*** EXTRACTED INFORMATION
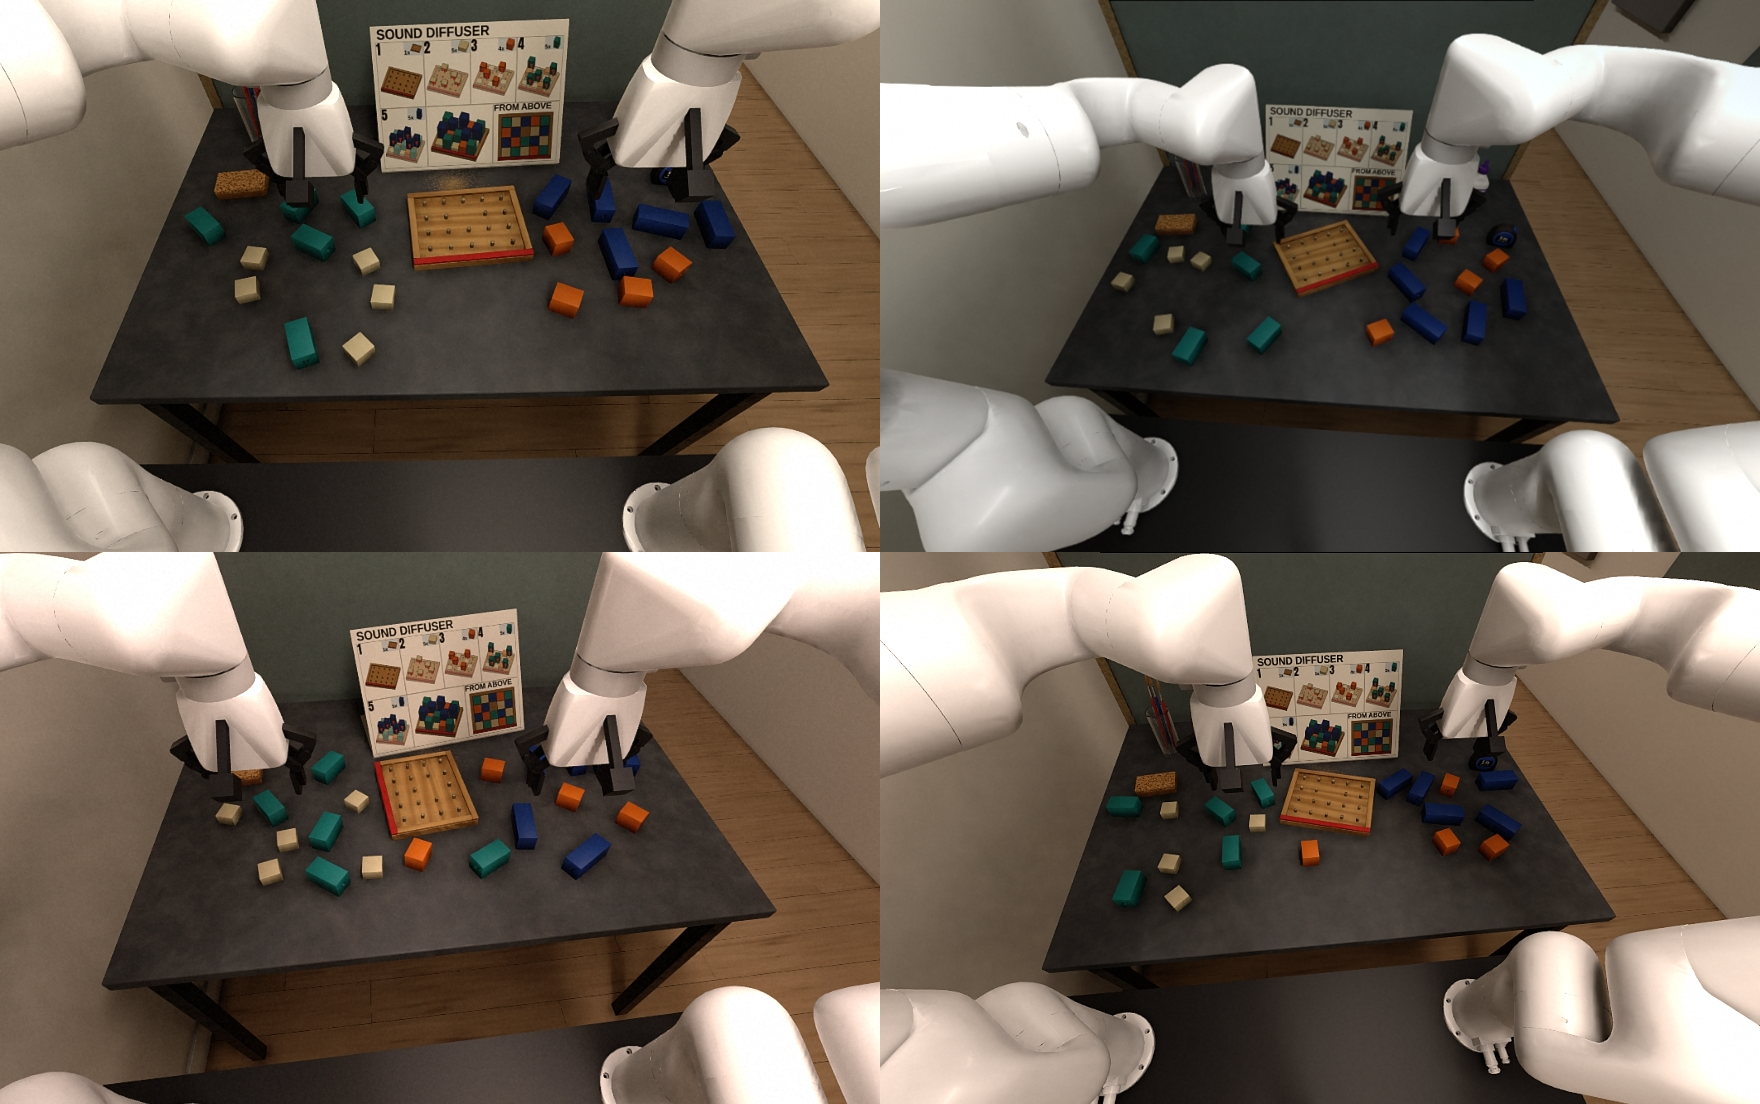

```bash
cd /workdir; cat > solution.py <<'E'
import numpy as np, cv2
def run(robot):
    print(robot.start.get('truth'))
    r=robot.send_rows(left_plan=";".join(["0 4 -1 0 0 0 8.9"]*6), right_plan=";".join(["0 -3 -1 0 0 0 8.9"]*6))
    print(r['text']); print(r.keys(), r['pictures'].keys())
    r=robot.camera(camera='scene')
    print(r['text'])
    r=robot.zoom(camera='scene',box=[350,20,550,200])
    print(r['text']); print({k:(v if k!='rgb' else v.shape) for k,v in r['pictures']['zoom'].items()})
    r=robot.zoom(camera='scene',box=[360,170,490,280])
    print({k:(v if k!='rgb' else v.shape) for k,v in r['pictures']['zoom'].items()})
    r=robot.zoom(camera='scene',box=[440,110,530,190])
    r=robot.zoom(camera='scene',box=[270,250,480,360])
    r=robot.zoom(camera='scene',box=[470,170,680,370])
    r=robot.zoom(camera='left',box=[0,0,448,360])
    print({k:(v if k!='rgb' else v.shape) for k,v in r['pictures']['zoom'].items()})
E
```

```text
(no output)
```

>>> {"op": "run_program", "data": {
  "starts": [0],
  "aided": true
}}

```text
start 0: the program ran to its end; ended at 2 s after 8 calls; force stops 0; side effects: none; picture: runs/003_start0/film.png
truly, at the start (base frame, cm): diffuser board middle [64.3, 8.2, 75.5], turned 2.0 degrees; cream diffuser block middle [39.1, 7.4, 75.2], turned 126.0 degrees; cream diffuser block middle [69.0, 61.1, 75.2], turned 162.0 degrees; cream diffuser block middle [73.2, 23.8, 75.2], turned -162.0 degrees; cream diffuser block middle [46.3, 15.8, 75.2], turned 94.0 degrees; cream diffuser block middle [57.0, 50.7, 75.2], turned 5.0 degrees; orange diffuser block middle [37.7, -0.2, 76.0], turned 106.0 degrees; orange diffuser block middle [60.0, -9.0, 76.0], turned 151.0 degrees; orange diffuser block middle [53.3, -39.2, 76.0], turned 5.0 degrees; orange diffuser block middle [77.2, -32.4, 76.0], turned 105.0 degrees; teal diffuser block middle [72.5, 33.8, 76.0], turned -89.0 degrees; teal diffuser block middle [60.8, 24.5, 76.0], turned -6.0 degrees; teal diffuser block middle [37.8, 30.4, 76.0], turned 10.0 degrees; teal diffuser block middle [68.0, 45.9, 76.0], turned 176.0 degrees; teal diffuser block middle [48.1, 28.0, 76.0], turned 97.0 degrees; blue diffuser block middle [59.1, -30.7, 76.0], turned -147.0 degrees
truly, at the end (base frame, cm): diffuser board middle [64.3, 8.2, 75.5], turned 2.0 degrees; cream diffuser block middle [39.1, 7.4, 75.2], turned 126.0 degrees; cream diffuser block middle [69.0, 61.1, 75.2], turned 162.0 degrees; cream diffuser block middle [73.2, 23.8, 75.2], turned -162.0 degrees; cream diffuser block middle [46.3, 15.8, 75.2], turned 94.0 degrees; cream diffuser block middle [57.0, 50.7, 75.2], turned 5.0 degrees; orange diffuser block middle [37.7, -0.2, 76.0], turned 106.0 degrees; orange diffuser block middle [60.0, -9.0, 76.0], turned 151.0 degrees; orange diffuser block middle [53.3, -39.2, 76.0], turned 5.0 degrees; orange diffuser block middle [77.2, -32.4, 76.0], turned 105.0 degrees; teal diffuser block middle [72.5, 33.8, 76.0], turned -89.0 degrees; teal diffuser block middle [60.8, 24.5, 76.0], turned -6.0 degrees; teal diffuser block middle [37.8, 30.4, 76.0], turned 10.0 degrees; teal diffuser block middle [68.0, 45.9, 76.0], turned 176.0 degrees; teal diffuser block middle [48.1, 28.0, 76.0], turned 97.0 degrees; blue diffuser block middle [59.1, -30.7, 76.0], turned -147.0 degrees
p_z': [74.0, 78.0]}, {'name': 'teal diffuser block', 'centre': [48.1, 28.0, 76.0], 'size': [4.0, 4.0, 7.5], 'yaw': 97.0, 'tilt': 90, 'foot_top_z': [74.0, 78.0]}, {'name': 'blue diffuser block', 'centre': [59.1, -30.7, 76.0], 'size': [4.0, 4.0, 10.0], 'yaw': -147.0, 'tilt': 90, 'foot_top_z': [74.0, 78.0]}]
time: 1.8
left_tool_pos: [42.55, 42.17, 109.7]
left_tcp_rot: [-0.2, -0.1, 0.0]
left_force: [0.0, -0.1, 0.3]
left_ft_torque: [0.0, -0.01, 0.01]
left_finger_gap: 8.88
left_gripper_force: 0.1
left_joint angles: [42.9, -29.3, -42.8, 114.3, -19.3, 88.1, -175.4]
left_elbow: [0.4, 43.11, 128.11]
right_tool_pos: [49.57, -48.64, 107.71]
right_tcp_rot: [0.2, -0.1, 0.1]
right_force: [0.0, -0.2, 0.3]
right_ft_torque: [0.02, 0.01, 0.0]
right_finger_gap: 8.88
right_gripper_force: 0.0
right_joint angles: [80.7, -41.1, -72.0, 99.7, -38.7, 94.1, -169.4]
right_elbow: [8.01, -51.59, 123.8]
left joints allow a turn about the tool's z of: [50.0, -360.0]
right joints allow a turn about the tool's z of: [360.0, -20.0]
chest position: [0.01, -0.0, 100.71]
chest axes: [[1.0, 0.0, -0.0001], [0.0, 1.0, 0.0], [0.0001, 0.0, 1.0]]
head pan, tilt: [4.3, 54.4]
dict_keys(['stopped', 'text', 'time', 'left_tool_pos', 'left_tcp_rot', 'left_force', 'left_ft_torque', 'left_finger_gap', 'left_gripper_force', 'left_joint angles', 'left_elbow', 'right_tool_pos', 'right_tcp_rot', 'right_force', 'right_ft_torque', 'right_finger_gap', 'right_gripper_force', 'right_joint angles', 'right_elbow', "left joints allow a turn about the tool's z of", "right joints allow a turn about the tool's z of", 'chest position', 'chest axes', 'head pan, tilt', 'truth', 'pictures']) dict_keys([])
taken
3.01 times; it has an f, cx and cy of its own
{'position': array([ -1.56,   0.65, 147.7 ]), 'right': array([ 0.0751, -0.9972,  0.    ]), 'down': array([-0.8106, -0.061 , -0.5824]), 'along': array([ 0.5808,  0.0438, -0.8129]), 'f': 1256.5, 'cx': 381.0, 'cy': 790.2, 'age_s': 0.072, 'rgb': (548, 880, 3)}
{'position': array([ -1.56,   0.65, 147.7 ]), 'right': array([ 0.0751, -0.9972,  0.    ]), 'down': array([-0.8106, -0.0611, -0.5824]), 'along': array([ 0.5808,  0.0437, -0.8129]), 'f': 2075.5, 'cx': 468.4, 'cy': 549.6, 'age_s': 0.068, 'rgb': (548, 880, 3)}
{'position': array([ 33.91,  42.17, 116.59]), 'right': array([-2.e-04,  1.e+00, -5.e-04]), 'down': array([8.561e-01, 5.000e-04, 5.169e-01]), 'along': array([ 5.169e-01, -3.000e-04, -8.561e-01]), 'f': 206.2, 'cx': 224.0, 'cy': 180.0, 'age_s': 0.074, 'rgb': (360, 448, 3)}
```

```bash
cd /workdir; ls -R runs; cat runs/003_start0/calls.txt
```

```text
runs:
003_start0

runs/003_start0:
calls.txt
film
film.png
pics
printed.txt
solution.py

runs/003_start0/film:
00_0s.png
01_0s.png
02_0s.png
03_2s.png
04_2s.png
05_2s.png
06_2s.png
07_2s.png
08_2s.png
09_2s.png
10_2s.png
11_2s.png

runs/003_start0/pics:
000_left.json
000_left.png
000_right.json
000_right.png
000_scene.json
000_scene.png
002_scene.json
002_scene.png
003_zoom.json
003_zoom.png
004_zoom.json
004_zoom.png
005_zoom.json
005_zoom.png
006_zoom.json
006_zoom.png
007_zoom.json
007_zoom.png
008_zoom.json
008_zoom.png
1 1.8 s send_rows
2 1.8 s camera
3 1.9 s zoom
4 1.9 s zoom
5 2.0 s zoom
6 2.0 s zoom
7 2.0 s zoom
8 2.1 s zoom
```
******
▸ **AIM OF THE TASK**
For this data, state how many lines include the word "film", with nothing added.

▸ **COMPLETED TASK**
4